Judgment in Competition of Brieves.
It was ordered and adjudged, That so much of the interlocutor of the Lords of Session of the 14th Feb. 1806 as contains an instruction to the Macers to find that John Bellenden Ker, Henry Gawler, and John Seton Karr, Esq., had a title to appear and be heard for their interest in the said services, and so much of the said interlocutor of the Court of Macers of the 17th Feb. 1806, as finds, in conformity to the said instruction, be affirmed. And it is declared that, according to the just and legal construction of the substitution of the deed 1648, to the eldest dochter of Hary Lord Ker, without division, and their heirs-male, the several daughters of Hary Lord Ker, in their order, and the heirs-male of their respective bodies begotten seriatim were called as heirs of tailzie and provision to take the estates conveyed by the said deed, in preference to the heir-male general of the eldest, or of any other of the said daughters; And it is further ordered and adjudged, That the said interlocutor of the Lords of Session of 6th, signed 10th March 1807, and the said interlocutor of the 7th, signed the 8th July 1807, (the latter interlocutor explaining the former interlocutor of 6th, signed 10th March 1807, and being understood by this House to mean that the said Sir James Innes Ker is to be preferred in the competition of brieves, if he proves, according to the usual course of proceedings in services, that he is the heir-male of the body of Lady Margaret Ivor, and that there are no heirs-male of the bodies of Ladies Jean and Anna respectively,) be affirmed, and
that the said interlocutor of the Lord Ordinary on the Bills of 27th Feb. 1808, be also affirmed. And it is further ordered, That the said original and cross appeals be dismissed this House.

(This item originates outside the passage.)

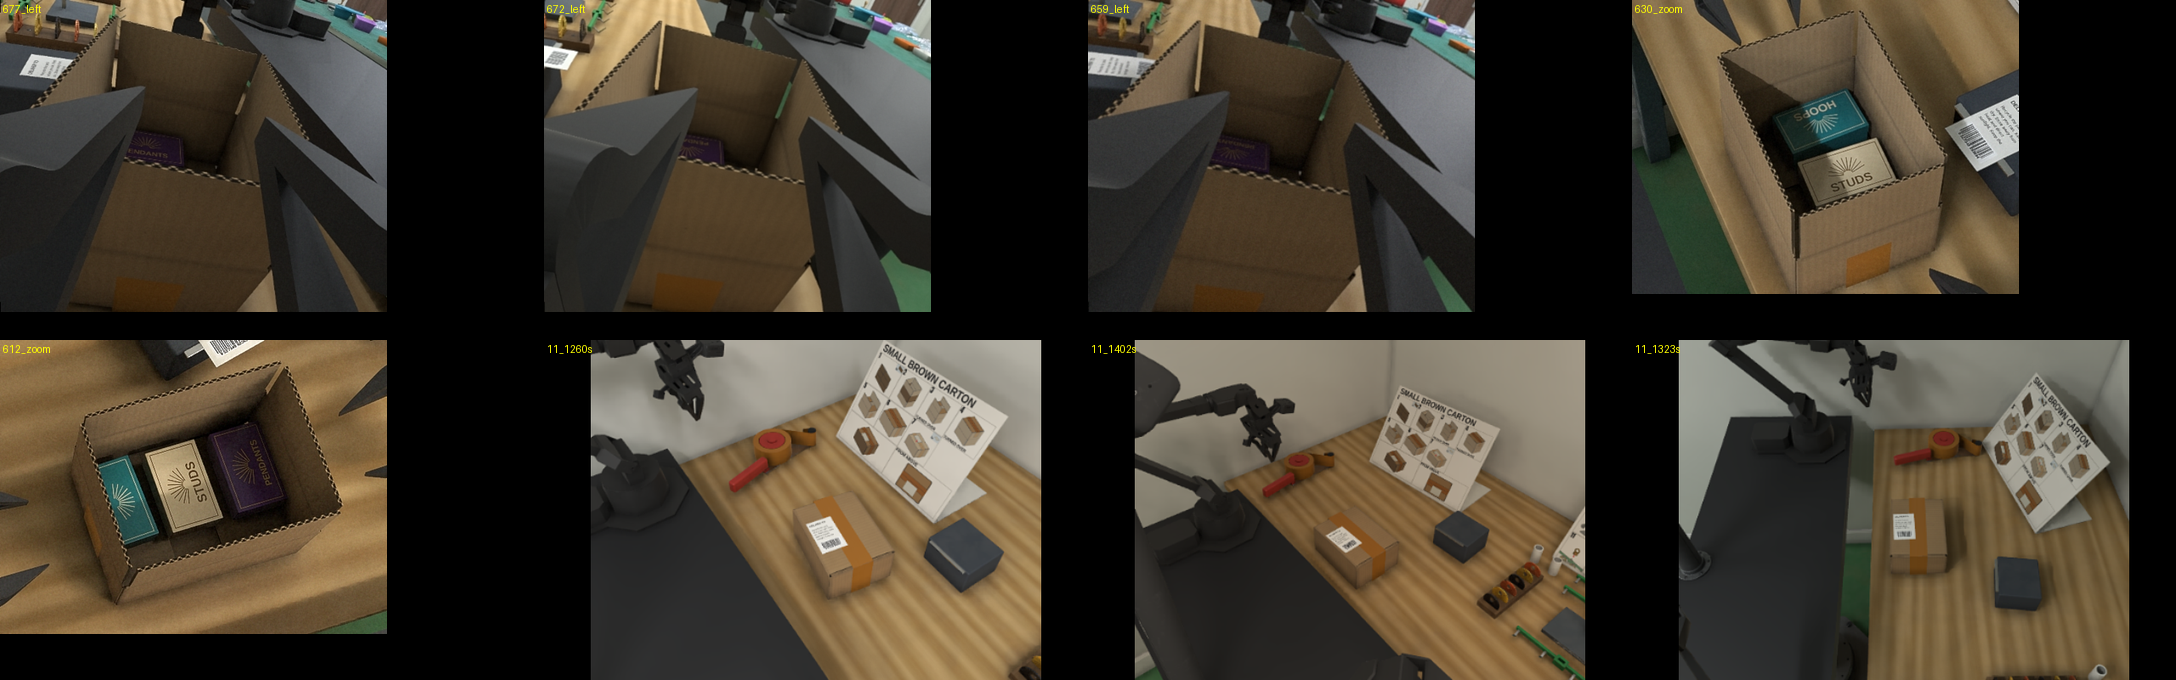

[The consideration of the appeal in the reduction and declarator was postponed until it was seen that Sir James Norcliffe Innes, in proceeding with his service, succeeded in proving his propinquity as nearest heir-male of Margaret, third daughter of Hary Lord Ker, and that Ladies Jane and Anna, and the heirs-male of their bodies respective, had failed. This having been done by Sir James, the House of Lords again resumed consideration of the reduction and declarator, and pronounced in it the following judgment.]
House of Lords, 8th June 1811.
Judgment in the action of Reduction.
Ordered and adjudged, That the appeal be dismissed, and that the interlocutors complained of be, and the same are hereby affirmed.
Counsel: For the Appellants, Thos. Plumer, Wm. Adam, Mat. Boss, John Clerk, James Moncreiff.